What Films Are Like Overlord?

History’s never been a boring subject in Hollywood because Hollywood tells it however it wants.

A dash of the supernatural, a pinch of humor, and a large helping of whatever it wants, it’s not uncommon to see history warped and retold through cinema. Take Overlord for example. It is a film that features zombies in World War II. Either the best parts of history have been hidden from us and alternate realities exist, or Hollywood has been lying to us since we could walk in our diapers. I decided to go look for films that twist history to find out what other lies we’ve been fed.

Let's take a look at 10 bewitching movies like Overlord.
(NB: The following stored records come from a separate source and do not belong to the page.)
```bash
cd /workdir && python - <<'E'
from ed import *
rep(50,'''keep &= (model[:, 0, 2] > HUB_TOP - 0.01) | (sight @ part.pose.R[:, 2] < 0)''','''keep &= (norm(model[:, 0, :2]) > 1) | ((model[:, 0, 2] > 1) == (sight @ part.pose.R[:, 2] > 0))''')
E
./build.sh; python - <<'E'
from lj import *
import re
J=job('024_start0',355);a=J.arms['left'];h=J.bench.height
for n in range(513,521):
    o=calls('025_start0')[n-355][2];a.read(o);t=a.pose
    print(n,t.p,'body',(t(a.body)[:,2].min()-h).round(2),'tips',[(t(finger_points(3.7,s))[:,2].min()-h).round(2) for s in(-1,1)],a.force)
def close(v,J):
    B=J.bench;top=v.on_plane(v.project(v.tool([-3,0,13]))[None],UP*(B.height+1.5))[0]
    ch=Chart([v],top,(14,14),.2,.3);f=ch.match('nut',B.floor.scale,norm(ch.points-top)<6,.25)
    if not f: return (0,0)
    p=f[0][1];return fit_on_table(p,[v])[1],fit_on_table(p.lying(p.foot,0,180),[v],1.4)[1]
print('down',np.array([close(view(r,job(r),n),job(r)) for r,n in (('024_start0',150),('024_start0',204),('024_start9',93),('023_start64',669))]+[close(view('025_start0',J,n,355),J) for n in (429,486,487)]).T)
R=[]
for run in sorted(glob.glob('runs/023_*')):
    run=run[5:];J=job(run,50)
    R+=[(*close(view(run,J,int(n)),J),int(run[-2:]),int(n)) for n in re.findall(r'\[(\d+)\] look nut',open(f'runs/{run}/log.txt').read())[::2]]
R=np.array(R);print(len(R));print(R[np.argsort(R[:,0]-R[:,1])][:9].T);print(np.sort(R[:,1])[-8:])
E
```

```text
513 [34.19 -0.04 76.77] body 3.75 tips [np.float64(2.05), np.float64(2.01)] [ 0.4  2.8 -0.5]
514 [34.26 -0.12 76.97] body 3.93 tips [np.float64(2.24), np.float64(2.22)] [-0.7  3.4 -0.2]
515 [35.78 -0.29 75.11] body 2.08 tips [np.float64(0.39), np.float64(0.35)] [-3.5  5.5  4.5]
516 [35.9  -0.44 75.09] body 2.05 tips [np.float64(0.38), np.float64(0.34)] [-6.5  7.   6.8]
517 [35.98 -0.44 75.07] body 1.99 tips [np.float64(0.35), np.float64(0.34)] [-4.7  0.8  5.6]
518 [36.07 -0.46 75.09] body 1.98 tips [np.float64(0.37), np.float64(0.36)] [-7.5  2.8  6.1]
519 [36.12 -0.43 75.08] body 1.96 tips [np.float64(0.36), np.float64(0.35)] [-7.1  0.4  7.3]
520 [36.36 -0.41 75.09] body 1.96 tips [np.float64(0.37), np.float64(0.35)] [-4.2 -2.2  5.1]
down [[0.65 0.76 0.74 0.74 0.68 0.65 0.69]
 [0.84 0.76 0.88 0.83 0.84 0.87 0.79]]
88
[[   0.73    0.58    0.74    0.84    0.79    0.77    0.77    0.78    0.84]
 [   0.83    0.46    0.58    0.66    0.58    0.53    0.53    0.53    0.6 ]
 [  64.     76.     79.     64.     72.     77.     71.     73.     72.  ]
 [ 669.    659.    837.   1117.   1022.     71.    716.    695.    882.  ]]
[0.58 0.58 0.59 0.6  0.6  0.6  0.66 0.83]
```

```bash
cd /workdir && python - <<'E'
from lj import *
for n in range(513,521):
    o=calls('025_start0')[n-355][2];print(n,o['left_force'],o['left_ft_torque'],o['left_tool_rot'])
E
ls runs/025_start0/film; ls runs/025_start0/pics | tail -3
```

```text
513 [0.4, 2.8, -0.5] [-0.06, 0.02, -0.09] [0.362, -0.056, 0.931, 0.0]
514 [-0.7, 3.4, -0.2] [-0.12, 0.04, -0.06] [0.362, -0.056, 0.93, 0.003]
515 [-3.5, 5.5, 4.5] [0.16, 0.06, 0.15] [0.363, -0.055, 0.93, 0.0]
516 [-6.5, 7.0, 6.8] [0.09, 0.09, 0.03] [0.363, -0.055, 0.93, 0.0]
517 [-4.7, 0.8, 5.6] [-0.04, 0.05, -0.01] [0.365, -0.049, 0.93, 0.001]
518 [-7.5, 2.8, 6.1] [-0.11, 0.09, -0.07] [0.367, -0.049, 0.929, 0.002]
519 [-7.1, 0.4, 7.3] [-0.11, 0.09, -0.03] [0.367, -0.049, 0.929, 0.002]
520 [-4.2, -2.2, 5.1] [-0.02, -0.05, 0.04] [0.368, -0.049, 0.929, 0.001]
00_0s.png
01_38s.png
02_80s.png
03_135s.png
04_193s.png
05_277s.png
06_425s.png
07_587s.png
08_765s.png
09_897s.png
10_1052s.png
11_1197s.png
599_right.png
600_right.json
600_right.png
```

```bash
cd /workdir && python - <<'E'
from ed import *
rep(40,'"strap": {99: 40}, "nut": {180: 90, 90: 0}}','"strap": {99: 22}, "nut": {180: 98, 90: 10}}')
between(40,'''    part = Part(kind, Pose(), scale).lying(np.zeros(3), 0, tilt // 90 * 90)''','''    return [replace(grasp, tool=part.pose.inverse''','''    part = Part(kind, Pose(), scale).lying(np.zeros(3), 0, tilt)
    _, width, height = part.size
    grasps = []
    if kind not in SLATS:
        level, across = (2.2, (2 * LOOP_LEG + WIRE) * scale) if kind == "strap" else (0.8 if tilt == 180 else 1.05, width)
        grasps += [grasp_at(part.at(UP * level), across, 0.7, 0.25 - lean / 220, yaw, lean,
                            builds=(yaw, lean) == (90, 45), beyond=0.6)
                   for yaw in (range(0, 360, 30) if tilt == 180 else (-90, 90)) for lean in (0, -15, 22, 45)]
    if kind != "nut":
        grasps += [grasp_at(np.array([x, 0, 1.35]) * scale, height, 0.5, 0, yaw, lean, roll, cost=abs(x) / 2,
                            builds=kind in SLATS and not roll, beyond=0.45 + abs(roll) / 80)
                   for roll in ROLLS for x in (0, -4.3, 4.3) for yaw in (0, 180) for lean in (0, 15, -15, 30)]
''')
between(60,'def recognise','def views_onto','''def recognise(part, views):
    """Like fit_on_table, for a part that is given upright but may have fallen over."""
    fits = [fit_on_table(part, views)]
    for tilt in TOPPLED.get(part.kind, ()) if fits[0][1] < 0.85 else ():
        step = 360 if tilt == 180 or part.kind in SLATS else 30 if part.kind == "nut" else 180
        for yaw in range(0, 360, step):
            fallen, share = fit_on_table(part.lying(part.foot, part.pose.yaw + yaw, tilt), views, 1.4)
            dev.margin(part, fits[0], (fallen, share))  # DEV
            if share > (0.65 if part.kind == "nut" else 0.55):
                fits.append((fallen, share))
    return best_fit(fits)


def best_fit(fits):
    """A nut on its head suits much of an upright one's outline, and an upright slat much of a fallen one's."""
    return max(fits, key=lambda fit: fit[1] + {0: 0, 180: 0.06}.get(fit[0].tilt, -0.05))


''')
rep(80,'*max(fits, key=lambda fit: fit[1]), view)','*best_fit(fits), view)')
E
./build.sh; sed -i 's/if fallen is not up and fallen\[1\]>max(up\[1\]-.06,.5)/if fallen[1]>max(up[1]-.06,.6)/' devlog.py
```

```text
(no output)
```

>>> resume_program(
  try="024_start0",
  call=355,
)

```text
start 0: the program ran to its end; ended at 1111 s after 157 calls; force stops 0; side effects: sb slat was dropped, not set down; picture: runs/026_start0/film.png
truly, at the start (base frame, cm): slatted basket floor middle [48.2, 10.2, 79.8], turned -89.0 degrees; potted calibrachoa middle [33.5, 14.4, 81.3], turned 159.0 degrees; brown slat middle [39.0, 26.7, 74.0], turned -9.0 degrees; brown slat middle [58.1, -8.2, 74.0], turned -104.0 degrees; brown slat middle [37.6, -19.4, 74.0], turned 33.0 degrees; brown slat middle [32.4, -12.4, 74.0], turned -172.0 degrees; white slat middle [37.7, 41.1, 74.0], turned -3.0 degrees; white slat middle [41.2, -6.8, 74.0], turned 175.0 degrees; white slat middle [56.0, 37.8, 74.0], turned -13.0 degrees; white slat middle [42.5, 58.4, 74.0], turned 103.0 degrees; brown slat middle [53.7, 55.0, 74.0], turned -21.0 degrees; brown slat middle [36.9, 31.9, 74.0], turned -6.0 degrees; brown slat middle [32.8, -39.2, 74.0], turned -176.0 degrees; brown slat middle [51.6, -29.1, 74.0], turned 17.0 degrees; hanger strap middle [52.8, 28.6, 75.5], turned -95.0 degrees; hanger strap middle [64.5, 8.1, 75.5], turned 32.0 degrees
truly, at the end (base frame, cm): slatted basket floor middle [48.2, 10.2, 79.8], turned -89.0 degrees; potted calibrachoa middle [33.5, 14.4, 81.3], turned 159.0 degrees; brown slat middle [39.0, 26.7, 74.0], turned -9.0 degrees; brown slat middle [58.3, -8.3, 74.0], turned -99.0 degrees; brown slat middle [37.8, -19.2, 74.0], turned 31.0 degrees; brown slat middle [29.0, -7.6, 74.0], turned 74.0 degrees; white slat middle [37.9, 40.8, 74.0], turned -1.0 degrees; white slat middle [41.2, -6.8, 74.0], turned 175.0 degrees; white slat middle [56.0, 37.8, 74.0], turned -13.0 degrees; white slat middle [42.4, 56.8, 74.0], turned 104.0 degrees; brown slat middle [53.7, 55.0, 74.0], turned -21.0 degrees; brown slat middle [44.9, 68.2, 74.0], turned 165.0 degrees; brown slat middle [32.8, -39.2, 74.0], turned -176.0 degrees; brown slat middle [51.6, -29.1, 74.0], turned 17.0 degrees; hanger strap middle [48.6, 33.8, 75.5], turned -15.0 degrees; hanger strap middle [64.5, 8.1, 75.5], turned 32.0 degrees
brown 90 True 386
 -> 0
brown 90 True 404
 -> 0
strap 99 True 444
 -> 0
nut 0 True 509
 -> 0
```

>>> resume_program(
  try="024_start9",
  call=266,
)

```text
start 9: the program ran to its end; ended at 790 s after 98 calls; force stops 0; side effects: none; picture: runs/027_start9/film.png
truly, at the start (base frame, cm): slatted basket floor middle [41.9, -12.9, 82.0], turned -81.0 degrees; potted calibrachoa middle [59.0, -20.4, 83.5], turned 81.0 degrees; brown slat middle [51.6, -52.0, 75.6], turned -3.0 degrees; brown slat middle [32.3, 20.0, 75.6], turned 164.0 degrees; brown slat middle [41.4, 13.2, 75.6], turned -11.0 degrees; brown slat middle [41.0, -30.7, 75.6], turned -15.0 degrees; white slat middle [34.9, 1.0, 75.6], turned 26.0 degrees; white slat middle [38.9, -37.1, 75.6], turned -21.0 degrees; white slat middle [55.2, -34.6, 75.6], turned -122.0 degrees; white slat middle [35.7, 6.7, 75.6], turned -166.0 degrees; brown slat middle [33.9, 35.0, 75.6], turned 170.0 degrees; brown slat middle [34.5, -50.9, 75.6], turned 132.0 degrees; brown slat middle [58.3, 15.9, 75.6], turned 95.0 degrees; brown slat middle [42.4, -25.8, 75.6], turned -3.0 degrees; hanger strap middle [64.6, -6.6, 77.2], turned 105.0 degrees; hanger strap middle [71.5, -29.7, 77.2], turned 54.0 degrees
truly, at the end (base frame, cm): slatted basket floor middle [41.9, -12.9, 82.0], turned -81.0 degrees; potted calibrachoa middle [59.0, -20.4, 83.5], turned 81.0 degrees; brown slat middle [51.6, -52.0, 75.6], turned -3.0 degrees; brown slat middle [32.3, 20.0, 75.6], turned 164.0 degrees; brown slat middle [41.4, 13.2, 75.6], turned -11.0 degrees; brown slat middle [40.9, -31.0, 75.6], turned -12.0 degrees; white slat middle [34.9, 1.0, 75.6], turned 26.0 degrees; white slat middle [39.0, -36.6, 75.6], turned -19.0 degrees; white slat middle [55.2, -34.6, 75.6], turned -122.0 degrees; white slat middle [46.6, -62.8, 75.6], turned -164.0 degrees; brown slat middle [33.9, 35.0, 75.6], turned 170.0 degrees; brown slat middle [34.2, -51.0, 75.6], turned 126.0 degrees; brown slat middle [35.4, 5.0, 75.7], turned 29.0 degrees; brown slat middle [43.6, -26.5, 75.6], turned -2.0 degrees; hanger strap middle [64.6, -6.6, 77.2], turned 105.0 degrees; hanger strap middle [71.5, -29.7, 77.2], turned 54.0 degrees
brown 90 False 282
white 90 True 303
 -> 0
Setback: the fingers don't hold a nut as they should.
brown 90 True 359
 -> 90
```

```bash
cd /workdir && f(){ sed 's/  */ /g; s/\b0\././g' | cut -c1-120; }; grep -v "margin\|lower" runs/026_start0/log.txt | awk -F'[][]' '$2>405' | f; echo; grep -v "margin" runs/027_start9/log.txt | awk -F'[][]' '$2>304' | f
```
Movies Similar to Overlord

  1. Watchmen (2009)
  2. Inglourious Basterds (2009)
  3. Forrest Gump (1994)
  4. 300 (2006)
  5. Titanic (1997)
  6. Braveheart (1995)
  7. Pocahontas (1995)
  8. Pearl Harbour (2001)
  9. Schindler’s List (1998)
  10. Shakespeare in Love (1998)

1. Watchmen (2009)

Sometimes, all you need to add to history to make it exciting is a superhero. Or in the case of Watchmen, several. Based on the graphic novel of the same name by Alan Moore, this D.C. Comics superhero film paints a different version of the Cold War of 1985 where with the threat of an impending nuclear war looming over the world, the appearance of masked vigilantes and superpowered beings across the world has begun to change various facets of world politics.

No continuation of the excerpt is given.